As the models from Berluti pranced down a silver catwalk on Friday evening through the storeyed halls of Paris’s Musée des Arts Décoratifs, in slick, super-expensive suiting, coating and booting, swinging polished leather bags, you were reminded of who this fashion game is really for. Not you, nor I, nor the throngs of young fashion fans snapping images with fervent ardour, but for very, very rich people.

It’s something highlighted again and again in this season’s Paris shows, where various labels played with the city boys’ favourite: pinstripes. But Alessandro Sartori, the creative director of Berluti, isn’t interested in that sort of stuff. Granted, he used differing weights of jersey to give his suits an activewear slant, but he didn’t literally slant them like Comme Des Garçons’ Rei Kawakubo (so the buttoning sloped to the right at a 45-degree angle).

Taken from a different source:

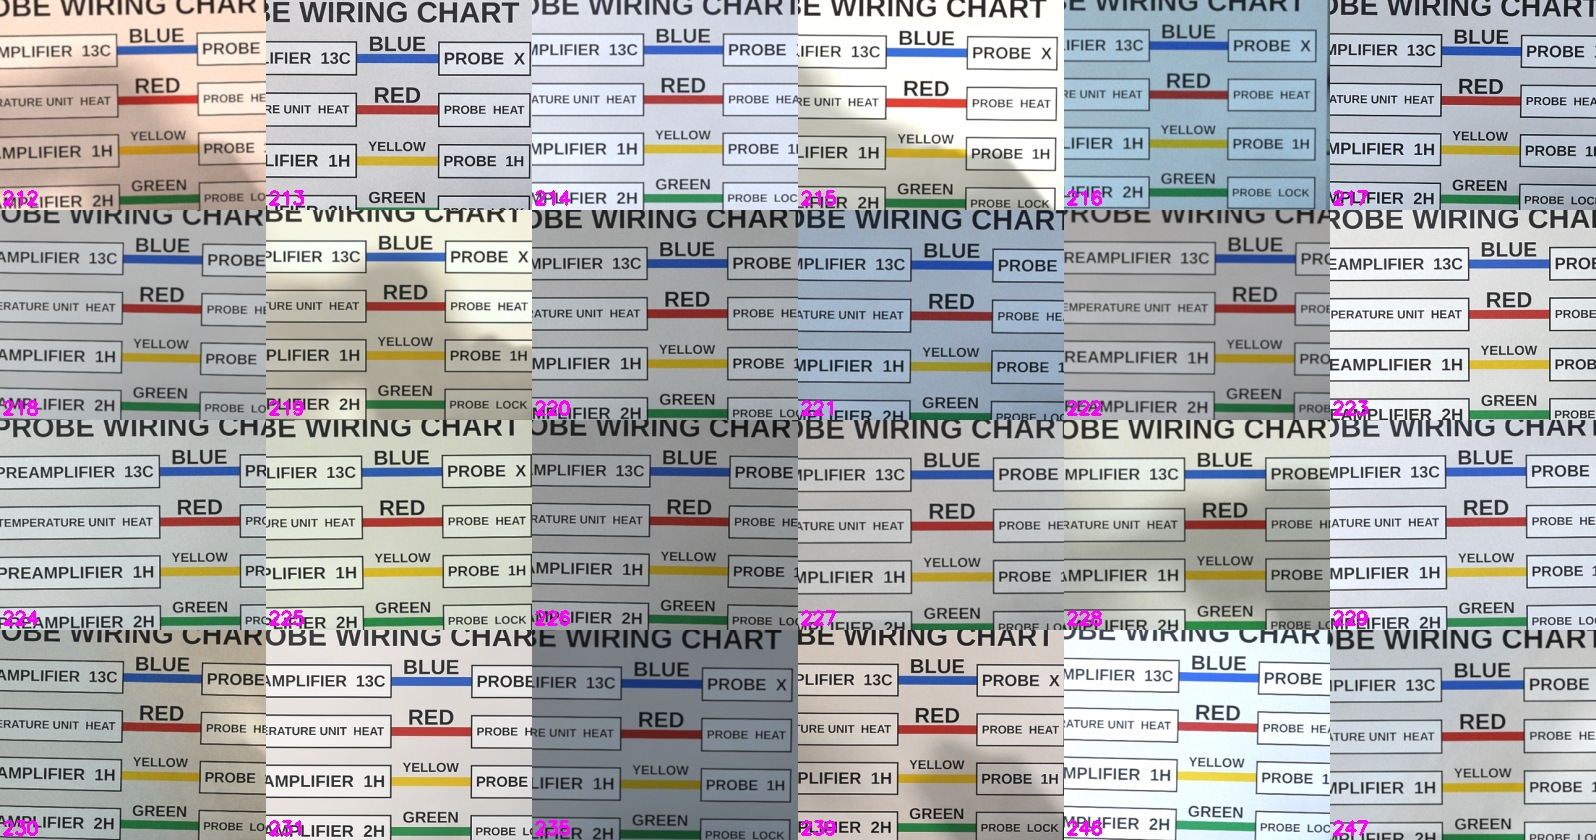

Sartori’s sartorial games were subtler. They are intended to sell, for a lot of money. His palette was moneyed, in rich-person colours: the cognac they quaff; the greens of their acres of land; the sandstones and greys that facade their hotels particuliers on Parisian boulevards. There was also plenty of black, like their bank balances. If that colour palette was remarkable in its breadth and variety, the garments on offering were not. They were weighted towards the real demands of a real, really rich, man’s wardrobe. There were even a few frockcoats at the end, in case you had to attend King Abdullah of Saudi Arabia’s state funeral in style.

Models during Friday's Berluti show

Less than 24 hours later, Kris Van Assche opened his Dior Homme show with the same formal style. His vision, however, wasn’t about the past, but the future. Van Assche said he wanted “to bring formality into the world of the technical the utilitarian”. To underscore the theme, an entire orchestra fiddled while the season turned at Dior Homme – in black-tie and shiny, box-fresh white trainers. That was a somewhat clichéd expression of Van Assche’s intended mash-up of the techy (sports touches) with the traditional (suits). Usually, they mashed together in the styling rather than the design. He teamed the opening tailcoats with baseball caps and clusters of foliage-printed badges in place of the classic bouttonnière.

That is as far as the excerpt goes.